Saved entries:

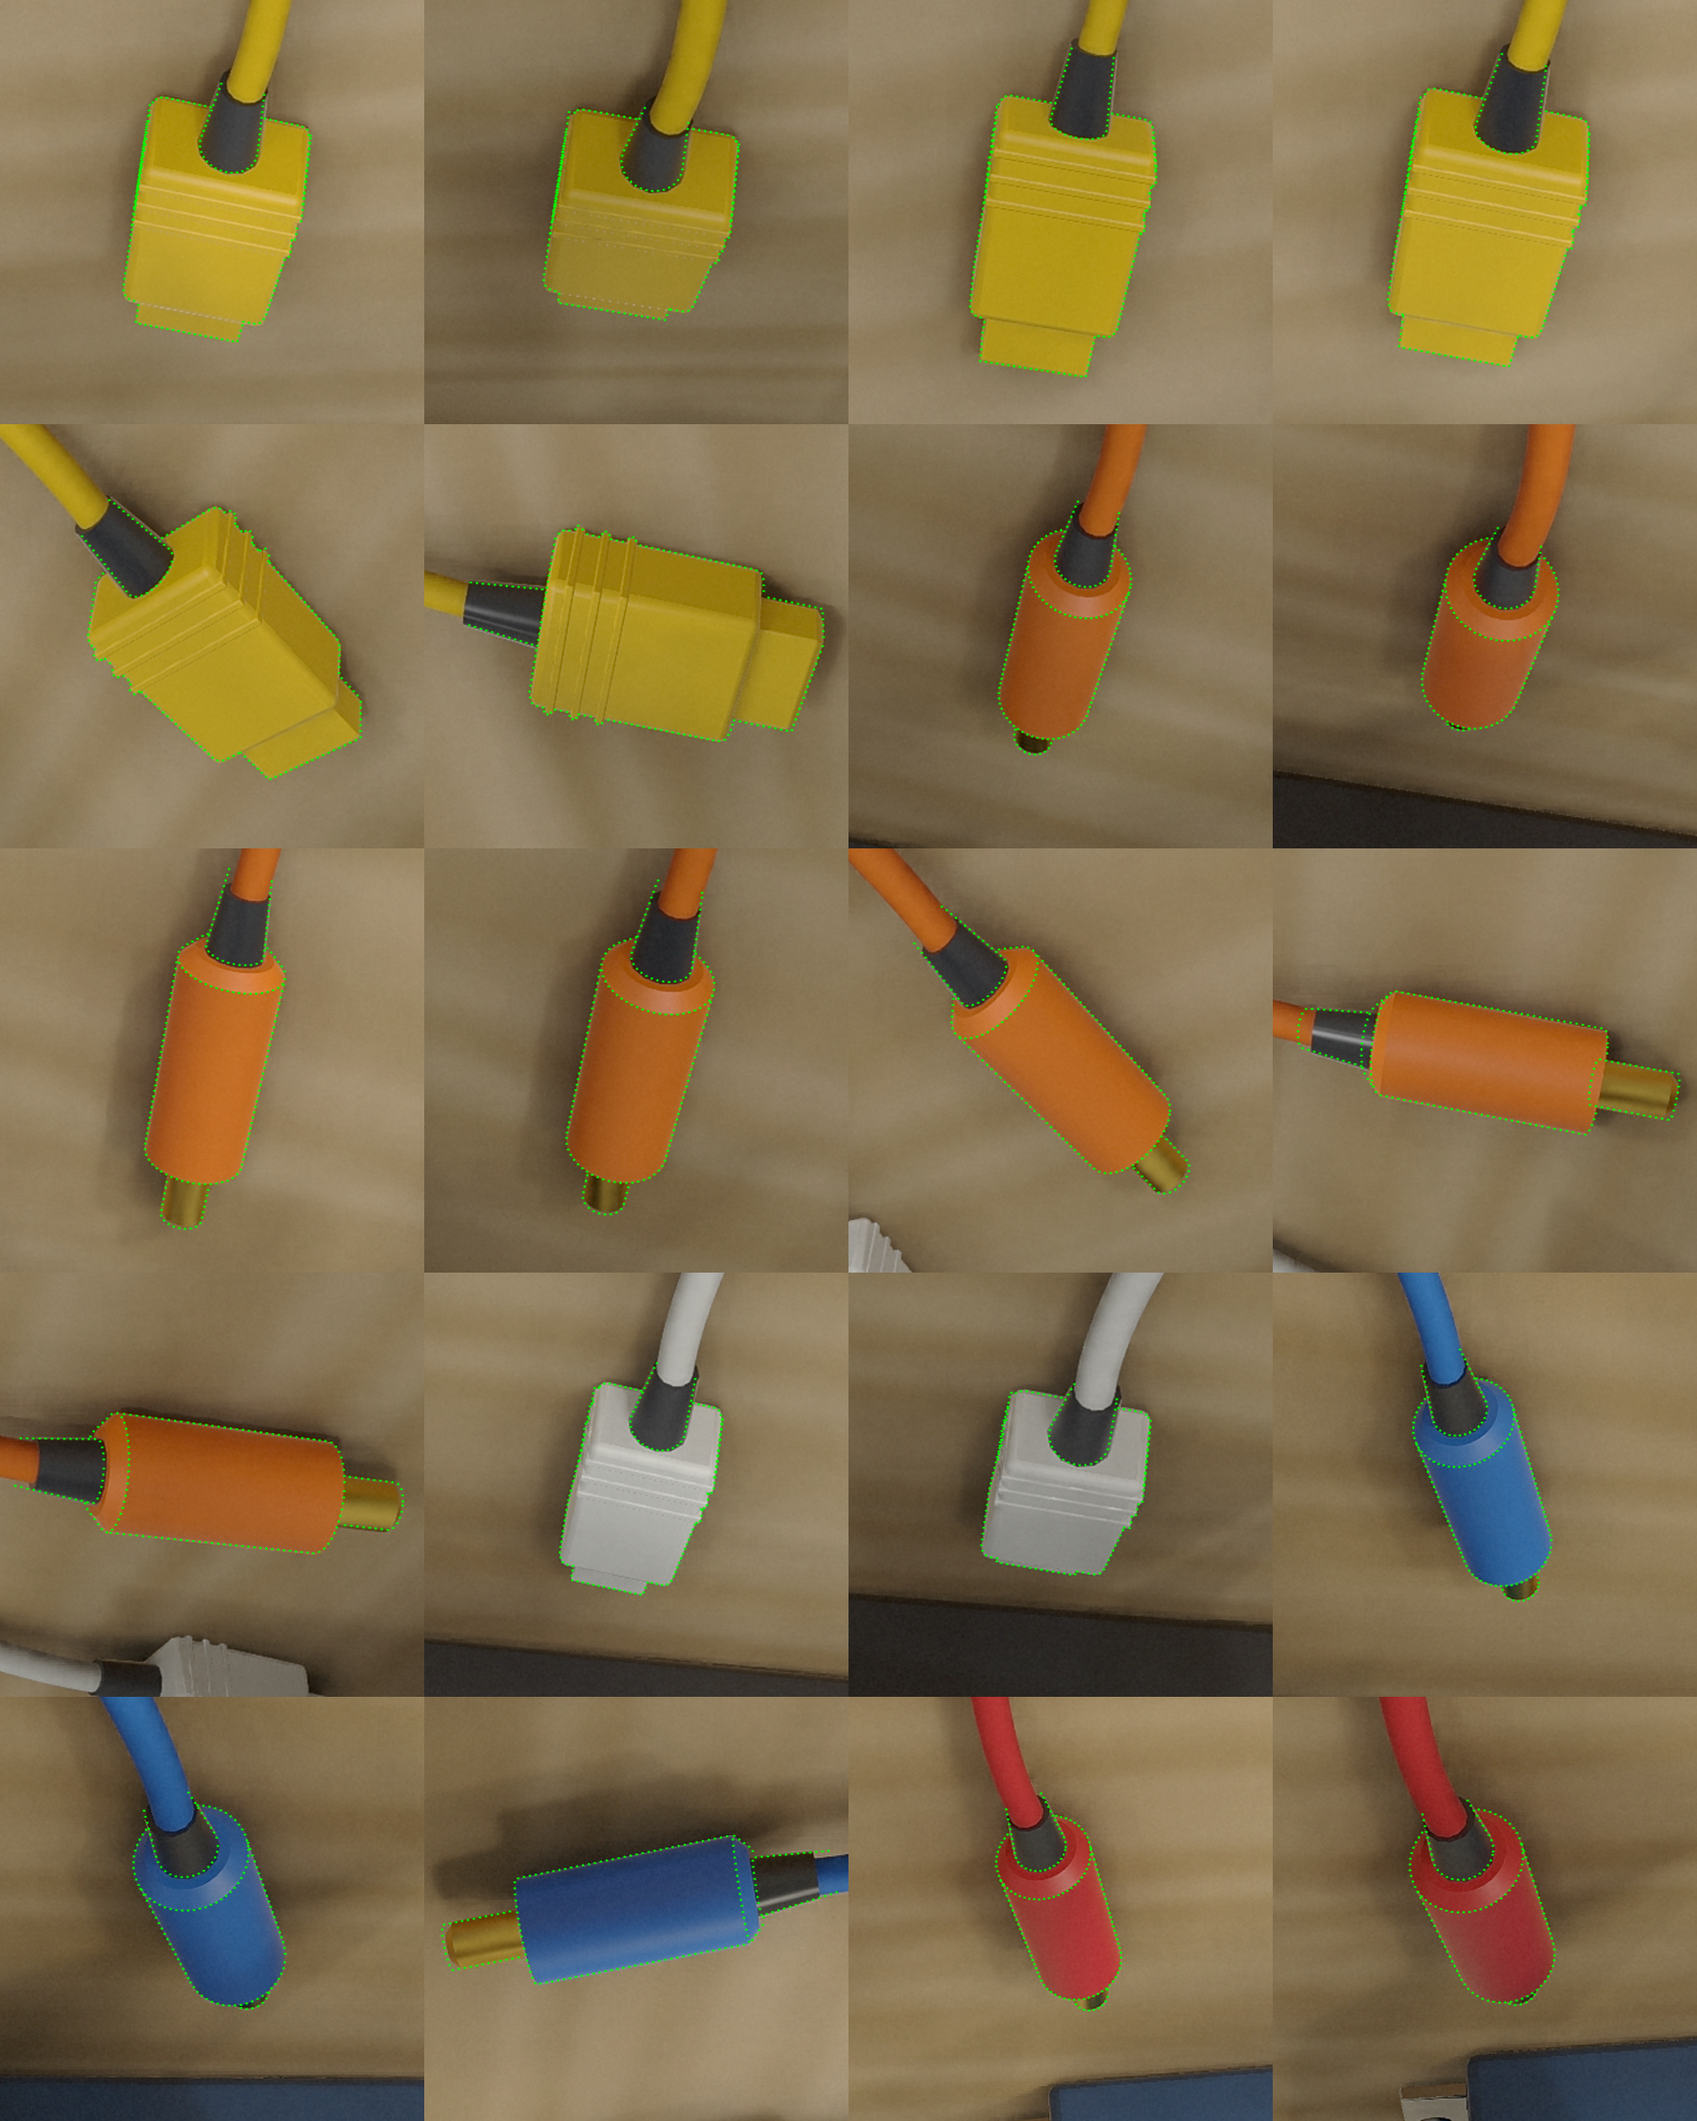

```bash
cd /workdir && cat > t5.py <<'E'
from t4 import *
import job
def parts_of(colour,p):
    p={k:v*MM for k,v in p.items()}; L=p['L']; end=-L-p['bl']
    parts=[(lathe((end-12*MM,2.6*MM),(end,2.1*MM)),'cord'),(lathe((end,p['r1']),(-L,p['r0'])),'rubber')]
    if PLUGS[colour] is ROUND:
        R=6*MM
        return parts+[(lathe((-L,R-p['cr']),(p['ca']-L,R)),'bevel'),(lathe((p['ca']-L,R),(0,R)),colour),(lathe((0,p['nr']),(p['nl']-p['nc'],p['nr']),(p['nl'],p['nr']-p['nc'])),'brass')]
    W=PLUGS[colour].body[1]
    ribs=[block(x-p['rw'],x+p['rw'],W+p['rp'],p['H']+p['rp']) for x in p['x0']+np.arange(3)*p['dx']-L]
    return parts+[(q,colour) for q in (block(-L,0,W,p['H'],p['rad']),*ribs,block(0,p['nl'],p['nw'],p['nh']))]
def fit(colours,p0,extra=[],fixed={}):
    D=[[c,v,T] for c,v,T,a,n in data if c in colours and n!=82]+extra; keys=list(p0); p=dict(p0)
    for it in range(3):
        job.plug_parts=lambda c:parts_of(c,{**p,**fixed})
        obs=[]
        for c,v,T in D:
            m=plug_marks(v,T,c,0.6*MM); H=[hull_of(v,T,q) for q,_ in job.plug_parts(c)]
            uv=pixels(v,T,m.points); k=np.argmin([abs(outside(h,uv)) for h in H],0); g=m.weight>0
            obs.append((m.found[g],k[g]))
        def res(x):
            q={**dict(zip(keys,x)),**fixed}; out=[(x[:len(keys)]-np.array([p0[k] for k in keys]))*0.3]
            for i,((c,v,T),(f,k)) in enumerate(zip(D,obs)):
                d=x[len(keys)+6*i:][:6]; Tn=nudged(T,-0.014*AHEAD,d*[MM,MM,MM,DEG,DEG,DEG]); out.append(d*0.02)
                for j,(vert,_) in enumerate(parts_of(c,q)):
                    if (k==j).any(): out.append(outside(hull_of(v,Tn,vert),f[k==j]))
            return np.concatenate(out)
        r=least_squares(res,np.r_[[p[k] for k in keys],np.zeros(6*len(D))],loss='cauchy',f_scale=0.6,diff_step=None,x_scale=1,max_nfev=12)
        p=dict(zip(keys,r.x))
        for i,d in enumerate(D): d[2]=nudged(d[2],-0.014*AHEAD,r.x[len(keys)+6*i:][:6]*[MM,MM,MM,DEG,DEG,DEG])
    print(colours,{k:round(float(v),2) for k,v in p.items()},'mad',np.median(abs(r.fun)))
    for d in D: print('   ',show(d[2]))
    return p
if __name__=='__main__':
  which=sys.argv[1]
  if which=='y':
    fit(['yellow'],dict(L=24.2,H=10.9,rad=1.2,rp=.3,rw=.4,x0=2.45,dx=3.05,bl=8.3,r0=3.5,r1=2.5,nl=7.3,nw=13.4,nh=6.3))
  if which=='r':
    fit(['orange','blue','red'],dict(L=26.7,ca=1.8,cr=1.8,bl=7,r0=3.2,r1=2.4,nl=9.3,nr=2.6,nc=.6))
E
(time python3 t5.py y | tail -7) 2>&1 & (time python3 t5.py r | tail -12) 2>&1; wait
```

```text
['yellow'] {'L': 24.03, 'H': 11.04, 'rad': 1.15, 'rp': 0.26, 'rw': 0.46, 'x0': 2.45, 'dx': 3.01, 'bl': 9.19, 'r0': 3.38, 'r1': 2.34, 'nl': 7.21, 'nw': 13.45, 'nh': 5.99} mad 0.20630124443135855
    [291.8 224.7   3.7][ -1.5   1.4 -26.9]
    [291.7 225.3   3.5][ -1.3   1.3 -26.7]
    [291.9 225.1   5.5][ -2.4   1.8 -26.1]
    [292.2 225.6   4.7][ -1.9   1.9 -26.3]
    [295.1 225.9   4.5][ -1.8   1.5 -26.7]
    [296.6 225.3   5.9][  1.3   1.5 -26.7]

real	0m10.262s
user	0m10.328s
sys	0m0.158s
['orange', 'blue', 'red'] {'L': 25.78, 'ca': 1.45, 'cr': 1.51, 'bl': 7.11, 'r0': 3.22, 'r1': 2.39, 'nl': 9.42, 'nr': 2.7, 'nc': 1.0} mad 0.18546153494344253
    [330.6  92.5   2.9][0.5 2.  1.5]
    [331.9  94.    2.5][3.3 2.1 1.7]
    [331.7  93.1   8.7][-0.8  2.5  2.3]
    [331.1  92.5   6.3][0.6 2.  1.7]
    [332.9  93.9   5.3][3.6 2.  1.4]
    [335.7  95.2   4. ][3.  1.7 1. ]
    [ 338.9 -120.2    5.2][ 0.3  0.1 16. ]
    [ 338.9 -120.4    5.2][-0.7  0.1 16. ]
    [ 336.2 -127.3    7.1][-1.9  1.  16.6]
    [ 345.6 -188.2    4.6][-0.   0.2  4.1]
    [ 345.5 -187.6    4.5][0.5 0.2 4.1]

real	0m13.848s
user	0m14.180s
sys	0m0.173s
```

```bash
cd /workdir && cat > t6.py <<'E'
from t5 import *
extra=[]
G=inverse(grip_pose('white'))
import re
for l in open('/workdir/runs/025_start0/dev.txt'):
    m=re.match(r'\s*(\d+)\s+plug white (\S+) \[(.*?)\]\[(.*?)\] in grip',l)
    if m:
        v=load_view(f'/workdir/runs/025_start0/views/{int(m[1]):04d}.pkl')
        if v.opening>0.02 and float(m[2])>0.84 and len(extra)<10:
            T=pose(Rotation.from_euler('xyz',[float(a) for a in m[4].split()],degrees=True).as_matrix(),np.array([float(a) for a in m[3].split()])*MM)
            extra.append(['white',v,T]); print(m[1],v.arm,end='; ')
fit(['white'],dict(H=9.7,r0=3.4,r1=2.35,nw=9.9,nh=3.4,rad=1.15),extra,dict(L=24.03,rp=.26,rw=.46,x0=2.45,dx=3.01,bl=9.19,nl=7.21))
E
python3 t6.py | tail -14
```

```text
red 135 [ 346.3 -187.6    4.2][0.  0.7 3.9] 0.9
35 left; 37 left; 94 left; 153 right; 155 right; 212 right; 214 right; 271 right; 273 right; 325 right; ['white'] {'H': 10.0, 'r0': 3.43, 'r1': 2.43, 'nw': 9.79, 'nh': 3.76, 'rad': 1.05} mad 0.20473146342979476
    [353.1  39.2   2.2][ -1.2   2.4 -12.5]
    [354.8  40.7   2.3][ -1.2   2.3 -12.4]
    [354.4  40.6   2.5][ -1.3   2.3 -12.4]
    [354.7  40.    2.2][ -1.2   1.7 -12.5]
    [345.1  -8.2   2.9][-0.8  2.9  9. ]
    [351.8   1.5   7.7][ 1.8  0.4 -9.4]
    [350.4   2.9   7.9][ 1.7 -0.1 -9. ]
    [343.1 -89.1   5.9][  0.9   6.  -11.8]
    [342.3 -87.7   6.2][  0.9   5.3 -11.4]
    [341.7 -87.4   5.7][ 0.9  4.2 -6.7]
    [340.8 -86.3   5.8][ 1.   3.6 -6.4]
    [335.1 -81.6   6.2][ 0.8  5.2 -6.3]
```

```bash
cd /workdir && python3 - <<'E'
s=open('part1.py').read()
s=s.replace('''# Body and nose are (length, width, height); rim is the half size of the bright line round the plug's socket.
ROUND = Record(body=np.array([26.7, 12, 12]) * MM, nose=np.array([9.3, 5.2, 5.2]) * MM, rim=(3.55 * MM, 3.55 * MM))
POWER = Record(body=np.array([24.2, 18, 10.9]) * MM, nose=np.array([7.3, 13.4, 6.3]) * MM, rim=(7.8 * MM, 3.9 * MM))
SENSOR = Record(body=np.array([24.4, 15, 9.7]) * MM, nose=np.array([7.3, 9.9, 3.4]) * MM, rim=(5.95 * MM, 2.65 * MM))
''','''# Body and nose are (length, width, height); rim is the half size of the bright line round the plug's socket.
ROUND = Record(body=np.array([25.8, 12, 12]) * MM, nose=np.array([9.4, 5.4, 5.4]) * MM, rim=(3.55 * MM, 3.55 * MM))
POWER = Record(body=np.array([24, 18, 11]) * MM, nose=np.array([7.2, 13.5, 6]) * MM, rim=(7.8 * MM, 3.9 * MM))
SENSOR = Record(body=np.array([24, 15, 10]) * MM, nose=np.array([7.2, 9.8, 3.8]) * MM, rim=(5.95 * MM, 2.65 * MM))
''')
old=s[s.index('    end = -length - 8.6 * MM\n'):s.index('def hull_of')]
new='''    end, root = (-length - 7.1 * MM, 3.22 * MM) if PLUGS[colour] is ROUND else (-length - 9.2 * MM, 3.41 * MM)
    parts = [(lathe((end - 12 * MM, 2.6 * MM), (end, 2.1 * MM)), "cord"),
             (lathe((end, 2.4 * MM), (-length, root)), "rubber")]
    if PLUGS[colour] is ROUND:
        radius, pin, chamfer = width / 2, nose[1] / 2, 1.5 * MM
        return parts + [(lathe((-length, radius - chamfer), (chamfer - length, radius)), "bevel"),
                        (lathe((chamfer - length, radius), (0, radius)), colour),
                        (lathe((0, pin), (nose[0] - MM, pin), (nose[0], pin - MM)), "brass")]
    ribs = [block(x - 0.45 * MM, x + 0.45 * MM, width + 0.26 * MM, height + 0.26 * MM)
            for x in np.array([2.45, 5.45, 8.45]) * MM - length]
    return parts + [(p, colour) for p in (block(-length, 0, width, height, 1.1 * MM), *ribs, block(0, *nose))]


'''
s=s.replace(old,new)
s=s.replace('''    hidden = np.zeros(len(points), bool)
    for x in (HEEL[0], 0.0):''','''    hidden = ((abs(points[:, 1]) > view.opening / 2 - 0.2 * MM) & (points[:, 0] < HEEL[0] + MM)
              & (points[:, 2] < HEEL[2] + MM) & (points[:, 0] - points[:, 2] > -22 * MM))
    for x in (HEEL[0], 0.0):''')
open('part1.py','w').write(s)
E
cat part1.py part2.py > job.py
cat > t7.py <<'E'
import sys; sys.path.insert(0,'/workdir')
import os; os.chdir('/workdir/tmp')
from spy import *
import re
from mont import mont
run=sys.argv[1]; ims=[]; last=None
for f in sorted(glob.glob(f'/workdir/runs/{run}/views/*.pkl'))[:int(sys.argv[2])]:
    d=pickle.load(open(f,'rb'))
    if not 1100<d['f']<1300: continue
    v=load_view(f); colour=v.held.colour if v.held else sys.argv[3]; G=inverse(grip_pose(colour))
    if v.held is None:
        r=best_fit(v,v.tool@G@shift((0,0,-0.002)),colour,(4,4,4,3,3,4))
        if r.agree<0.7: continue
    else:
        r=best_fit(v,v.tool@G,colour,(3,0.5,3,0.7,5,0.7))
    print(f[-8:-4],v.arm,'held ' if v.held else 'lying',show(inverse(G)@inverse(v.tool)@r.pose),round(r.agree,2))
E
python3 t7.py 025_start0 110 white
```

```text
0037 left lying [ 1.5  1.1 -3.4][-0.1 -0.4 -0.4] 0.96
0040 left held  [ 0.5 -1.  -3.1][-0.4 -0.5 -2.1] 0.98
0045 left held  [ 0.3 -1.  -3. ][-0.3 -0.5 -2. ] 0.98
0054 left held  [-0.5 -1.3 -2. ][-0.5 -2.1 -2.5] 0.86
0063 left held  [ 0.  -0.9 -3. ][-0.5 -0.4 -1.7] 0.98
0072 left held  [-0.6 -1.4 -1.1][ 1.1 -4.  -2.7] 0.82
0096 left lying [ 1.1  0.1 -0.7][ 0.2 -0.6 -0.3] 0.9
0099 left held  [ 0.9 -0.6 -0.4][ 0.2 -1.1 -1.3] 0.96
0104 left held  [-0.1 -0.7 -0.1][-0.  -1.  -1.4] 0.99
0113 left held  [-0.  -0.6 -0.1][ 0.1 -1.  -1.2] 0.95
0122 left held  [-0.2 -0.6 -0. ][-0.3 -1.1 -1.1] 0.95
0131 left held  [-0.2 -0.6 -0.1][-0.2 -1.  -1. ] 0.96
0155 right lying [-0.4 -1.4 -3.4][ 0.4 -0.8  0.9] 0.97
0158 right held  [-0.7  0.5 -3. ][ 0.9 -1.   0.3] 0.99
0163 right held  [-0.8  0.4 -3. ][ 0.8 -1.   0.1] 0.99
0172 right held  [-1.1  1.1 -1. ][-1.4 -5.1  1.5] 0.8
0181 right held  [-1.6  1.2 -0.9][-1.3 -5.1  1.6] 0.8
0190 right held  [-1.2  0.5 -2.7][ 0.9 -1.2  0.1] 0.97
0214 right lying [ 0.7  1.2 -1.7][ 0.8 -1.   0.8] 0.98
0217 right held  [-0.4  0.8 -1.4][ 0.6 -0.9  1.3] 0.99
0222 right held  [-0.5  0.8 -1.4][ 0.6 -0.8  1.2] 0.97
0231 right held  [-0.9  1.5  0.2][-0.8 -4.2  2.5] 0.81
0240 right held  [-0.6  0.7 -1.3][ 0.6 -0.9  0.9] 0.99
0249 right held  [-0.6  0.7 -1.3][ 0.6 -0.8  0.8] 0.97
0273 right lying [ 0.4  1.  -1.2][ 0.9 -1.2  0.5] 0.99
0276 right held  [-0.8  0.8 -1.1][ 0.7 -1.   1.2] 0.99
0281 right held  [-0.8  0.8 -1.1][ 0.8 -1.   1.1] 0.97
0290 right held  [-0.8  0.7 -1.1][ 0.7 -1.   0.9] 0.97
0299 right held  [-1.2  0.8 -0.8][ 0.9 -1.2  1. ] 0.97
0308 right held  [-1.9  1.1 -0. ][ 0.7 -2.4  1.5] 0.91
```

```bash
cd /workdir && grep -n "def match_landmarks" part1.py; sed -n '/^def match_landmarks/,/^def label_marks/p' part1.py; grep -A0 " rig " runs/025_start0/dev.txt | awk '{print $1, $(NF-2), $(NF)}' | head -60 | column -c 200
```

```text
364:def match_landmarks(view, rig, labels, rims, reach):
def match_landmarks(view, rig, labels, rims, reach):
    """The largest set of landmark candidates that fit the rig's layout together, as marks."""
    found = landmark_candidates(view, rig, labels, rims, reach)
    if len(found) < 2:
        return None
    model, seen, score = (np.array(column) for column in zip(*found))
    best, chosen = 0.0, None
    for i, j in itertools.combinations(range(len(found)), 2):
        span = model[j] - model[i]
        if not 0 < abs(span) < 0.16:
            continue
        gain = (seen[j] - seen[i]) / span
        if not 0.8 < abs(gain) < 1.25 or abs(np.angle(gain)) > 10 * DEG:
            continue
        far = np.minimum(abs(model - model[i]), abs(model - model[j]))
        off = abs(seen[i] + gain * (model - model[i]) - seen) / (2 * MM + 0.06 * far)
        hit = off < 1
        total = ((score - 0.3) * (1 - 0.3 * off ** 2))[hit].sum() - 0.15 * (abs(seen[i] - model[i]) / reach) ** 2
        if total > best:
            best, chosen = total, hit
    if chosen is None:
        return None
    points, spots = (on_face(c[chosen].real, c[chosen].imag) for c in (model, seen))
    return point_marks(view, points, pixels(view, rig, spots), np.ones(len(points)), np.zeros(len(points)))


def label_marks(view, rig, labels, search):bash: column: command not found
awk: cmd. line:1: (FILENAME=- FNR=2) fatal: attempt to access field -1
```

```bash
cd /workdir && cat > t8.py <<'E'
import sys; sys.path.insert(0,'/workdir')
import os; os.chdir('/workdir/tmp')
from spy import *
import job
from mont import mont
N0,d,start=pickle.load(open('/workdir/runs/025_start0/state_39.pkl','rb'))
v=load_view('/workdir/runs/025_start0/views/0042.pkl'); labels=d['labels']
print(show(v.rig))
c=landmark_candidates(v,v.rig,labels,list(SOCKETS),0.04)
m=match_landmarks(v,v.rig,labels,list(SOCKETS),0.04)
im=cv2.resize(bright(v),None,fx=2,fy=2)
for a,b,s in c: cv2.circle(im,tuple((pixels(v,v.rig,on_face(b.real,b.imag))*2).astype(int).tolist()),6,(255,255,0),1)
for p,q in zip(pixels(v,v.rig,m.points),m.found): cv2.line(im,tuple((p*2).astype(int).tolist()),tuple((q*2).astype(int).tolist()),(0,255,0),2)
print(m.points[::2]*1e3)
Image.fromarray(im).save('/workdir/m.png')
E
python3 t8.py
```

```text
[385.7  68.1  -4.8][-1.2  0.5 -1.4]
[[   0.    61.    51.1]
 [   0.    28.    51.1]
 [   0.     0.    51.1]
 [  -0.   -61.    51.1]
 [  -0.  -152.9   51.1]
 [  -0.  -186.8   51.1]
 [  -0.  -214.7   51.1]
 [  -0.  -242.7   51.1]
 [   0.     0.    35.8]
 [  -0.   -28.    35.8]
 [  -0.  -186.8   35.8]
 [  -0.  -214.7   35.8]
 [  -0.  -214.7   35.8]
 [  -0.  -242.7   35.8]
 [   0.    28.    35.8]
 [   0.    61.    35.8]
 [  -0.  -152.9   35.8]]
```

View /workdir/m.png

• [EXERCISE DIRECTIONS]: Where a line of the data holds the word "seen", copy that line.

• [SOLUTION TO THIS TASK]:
    model, seen, score = (np.array(column) for column in zip(*found))
        gain = (seen[j] - seen[i]) / span
        off = abs(seen[i] + gain * (model - model[i]) - seen) / (2 * MM + 0.06 * far)
        total = ((score - 0.3) * (1 - 0.3 * off ** 2))[hit].sum() - 0.15 * (abs(seen[i] - model[i]) / reach) ** 2
    points, spots = (on_face(c[chosen].real, c[chosen].imag) for c in (model, seen))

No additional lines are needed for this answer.